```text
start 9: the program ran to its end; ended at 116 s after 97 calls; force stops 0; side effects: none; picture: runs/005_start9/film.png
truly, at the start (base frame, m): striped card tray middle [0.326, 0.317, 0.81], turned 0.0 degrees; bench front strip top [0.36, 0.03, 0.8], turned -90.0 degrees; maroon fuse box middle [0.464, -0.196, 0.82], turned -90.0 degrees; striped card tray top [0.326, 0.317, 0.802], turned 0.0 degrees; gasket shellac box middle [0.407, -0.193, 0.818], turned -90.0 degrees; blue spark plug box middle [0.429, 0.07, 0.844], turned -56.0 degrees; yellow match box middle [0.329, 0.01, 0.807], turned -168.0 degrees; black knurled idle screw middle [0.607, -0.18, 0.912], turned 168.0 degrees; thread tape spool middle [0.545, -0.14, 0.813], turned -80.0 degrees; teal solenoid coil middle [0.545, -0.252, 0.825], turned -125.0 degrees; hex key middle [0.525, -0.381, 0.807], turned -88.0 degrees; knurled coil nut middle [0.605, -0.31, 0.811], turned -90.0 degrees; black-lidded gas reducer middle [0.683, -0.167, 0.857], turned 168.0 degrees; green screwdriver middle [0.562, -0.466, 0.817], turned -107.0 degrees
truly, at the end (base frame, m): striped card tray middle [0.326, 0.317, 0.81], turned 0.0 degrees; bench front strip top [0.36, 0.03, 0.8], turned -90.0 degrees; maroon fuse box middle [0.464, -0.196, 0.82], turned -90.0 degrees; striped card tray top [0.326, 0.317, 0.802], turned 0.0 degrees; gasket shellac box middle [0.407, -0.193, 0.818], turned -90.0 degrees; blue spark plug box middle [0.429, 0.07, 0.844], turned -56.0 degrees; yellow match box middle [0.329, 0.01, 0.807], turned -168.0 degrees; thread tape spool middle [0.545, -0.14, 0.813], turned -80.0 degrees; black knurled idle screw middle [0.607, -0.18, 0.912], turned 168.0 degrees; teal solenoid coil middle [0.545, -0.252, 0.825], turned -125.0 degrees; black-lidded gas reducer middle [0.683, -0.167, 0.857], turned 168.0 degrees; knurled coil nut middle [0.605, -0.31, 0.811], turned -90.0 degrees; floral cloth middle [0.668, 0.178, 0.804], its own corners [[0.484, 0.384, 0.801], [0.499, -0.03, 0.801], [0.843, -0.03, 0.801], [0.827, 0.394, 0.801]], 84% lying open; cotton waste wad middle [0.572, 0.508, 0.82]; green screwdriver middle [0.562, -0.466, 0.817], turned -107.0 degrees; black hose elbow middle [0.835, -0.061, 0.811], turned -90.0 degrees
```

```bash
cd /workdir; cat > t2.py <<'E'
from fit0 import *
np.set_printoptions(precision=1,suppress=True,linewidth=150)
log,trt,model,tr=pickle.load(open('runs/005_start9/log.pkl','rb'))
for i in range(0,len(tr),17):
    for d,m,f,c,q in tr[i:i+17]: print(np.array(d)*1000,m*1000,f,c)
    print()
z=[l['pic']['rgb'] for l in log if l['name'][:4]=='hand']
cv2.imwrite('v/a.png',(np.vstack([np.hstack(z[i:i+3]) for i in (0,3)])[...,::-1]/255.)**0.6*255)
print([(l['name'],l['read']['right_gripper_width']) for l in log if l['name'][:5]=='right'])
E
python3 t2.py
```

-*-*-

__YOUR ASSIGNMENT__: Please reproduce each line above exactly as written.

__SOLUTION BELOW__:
```text
start 9: the program ran to its end; ended at 116 s after 97 calls; force stops 0; side effects: none; picture: runs/005_start9/film.png
truly, at the start (base frame, m): striped card tray middle [0.326, 0.317, 0.81], turned 0.0 degrees; bench front strip top [0.36, 0.03, 0.8], turned -90.0 degrees; maroon fuse box middle [0.464, -0.196, 0.82], turned -90.0 degrees; striped card tray top [0.326, 0.317, 0.802], turned 0.0 degrees; gasket shellac box middle [0.407, -0.193, 0.818], turned -90.0 degrees; blue spark plug box middle [0.429, 0.07, 0.844], turned -56.0 degrees; yellow match box middle [0.329, 0.01, 0.807], turned -168.0 degrees; black knurled idle screw middle [0.607, -0.18, 0.912], turned 168.0 degrees; thread tape spool middle [0.545, -0.14, 0.813], turned -80.0 degrees; teal solenoid coil middle [0.545, -0.252, 0.825], turned -125.0 degrees; hex key middle [0.525, -0.381, 0.807], turned -88.0 degrees; knurled coil nut middle [0.605, -0.31, 0.811], turned -90.0 degrees; black-lidded gas reducer middle [0.683, -0.167, 0.857], turned 168.0 degrees; green screwdriver middle [0.562, -0.466, 0.817], turned -107.0 degrees
truly, at the end (base frame, m): striped card tray middle [0.326, 0.317, 0.81], turned 0.0 degrees; bench front strip top [0.36, 0.03, 0.8], turned -90.0 degrees; maroon fuse box middle [0.464, -0.196, 0.82], turned -90.0 degrees; striped card tray top [0.326, 0.317, 0.802], turned 0.0 degrees; gasket shellac box middle [0.407, -0.193, 0.818], turned -90.0 degrees; blue spark plug box middle [0.429, 0.07, 0.844], turned -56.0 degrees; yellow match box middle [0.329, 0.01, 0.807], turned -168.0 degrees; thread tape spool middle [0.545, -0.14, 0.813], turned -80.0 degrees; black knurled idle screw middle [0.607, -0.18, 0.912], turned 168.0 degrees; teal solenoid coil middle [0.545, -0.252, 0.825], turned -125.0 degrees; black-lidded gas reducer middle [0.683, -0.167, 0.857], turned 168.0 degrees; knurled coil nut middle [0.605, -0.31, 0.811], turned -90.0 degrees; floral cloth middle [0.668, 0.178, 0.804], its own corners [[0.484, 0.384, 0.801], [0.499, -0.03, 0.801], [0.843, -0.03, 0.801], [0.827, 0.394, 0.801]], 84% lying open; cotton waste wad middle [0.572, 0.508, 0.82]; green screwdriver middle [0.562, -0.466, 0.817], turned -107.0 degrees; black hose elbow middle [0.835, -0.061, 0.811], turned -90.0 degrees
```

```bash
cd /workdir; cat > t2.py <<'E'
from fit0 import *
np.set_printoptions(precision=1,suppress=True,linewidth=150)
log,trt,model,tr=pickle.load(open('runs/005_start9/log.pkl','rb'))
for i in range(0,len(tr),17):
    for d,m,f,c,q in tr[i:i+17]: print(np.array(d)*1000,m*1000,f,c)
    print()
z=[l['pic']['rgb'] for l in log if l['name'][:4]=='hand']
cv2.imwrite('v/a.png',(np.vstack([np.hstack(z[i:i+3]) for i in (0,3)])[...,::-1]/255.)**0.6*255)
print([(l['name'],l['read']['right_gripper_width']) for l in log if l['name'][:5]=='right'])
E
python3 t2.py
```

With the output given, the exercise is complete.